Die Wohnkosten sollten maximal ein Drittel des Bruttoeinkommens ausmachen. Das heisst, die Familie muss über ein Einkommen von 156 600 Franken verfügen. Ohne hohe Eigenmittel und ein sehr anständiges Lohneinkommen bleibt der Hauskauf also ein Traum.

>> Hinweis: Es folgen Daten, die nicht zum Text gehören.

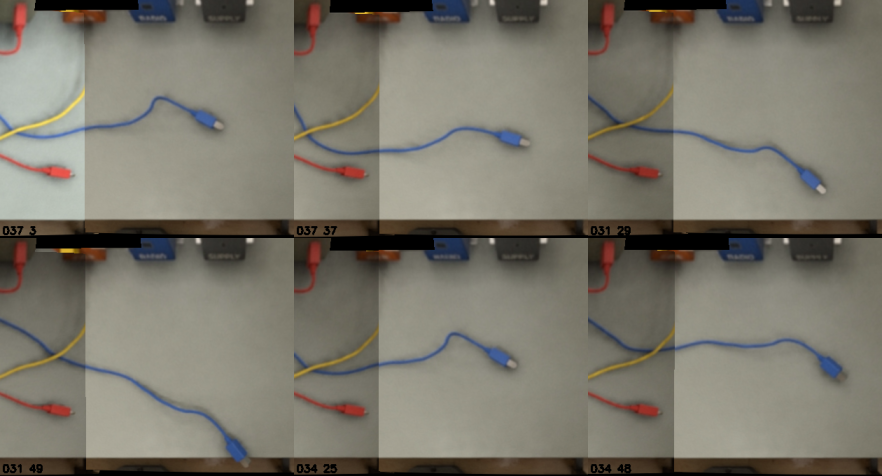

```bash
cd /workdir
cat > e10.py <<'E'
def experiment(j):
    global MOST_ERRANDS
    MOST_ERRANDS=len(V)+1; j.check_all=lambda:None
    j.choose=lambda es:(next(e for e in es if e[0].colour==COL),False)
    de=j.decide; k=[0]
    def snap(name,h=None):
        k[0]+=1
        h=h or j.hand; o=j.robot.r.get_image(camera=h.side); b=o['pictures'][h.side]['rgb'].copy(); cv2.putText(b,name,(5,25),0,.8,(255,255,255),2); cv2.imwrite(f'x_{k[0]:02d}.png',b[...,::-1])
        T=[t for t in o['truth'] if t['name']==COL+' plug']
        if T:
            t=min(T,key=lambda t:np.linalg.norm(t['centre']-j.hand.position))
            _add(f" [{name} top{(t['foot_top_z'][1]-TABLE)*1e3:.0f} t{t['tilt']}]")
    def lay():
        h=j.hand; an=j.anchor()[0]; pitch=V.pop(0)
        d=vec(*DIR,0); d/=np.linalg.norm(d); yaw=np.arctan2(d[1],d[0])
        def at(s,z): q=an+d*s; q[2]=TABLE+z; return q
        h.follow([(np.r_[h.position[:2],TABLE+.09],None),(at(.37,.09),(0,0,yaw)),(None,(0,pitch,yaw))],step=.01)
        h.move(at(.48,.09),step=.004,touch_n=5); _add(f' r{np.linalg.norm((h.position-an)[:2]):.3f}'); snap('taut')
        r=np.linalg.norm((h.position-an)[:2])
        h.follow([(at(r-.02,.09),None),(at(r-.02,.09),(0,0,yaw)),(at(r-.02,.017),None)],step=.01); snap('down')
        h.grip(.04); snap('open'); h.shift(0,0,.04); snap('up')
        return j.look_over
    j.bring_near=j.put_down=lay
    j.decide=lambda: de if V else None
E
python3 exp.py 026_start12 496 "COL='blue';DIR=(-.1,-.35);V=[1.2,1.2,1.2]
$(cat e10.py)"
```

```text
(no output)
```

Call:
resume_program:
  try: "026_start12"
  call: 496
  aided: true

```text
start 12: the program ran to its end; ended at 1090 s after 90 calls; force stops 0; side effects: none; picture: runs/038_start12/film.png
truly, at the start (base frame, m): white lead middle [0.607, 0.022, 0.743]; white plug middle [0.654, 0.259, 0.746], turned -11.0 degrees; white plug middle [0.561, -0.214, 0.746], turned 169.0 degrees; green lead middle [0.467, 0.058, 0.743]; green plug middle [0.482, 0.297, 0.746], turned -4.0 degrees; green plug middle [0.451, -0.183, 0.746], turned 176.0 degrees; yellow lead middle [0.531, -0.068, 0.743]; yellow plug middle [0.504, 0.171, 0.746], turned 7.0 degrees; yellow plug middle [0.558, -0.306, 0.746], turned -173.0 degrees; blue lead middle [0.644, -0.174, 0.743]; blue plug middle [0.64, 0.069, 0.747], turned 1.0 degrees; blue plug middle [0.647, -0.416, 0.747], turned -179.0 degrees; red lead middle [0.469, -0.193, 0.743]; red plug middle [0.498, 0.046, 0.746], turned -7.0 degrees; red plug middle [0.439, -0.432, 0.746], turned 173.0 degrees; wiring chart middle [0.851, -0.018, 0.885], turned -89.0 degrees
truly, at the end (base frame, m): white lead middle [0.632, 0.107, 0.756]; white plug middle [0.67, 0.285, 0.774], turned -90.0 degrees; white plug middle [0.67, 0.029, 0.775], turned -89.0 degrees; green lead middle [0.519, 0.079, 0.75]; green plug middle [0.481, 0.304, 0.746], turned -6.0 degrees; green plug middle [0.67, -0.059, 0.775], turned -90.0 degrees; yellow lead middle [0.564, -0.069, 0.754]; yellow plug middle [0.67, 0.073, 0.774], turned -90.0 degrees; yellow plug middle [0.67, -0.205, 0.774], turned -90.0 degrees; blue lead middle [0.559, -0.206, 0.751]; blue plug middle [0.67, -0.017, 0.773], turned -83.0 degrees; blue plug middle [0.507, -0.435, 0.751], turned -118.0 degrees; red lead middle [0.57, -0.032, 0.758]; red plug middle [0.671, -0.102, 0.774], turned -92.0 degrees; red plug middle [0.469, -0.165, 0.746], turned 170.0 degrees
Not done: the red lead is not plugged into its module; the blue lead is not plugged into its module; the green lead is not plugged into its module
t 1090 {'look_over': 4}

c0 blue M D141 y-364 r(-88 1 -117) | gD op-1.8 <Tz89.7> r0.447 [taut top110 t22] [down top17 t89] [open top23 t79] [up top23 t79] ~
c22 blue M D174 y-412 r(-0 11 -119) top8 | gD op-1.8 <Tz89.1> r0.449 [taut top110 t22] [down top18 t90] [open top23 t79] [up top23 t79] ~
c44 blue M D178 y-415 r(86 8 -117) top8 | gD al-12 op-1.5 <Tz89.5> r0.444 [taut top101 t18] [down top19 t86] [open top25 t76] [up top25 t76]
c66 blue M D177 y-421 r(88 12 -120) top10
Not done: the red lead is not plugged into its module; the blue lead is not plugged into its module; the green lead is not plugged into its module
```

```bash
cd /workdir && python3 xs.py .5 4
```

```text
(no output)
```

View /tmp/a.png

«Potenzial nicht ausgeschöpft»

«Daraus folgt», so Hans Peter Schrenk von der Balsthaler Bank, «dass gewisse Nachfragerkreise von vorneherein ausgeschlossen sind». In seinem ländlichen Marktgebiet seien aber die Baulandpreise im Vergleich zu den grossen Ballungszentren noch erschwinglich. Deshalb sei der Kreis an Hypothekarnehmern grösser. Auch Markus Boss von der Solothurner Regiobank beobachtet, dass das Preisniveau in «seinem» Marktgebiet im Vergleich zu den Hotspots wesentlich tiefer sei und sich noch in einem vernünftigen Rahmen bewege.

«Die Nachfrage nach Finanzierungen von selbstbewohntem Eigentum ist sehr gut. Und die Bedingungen sind für die potenziellen Hausbesitzer erfüllbar.» Auch die Bank SoBa sieht «das Potenzial in der Region Solothurn noch nicht ausgeschöpft».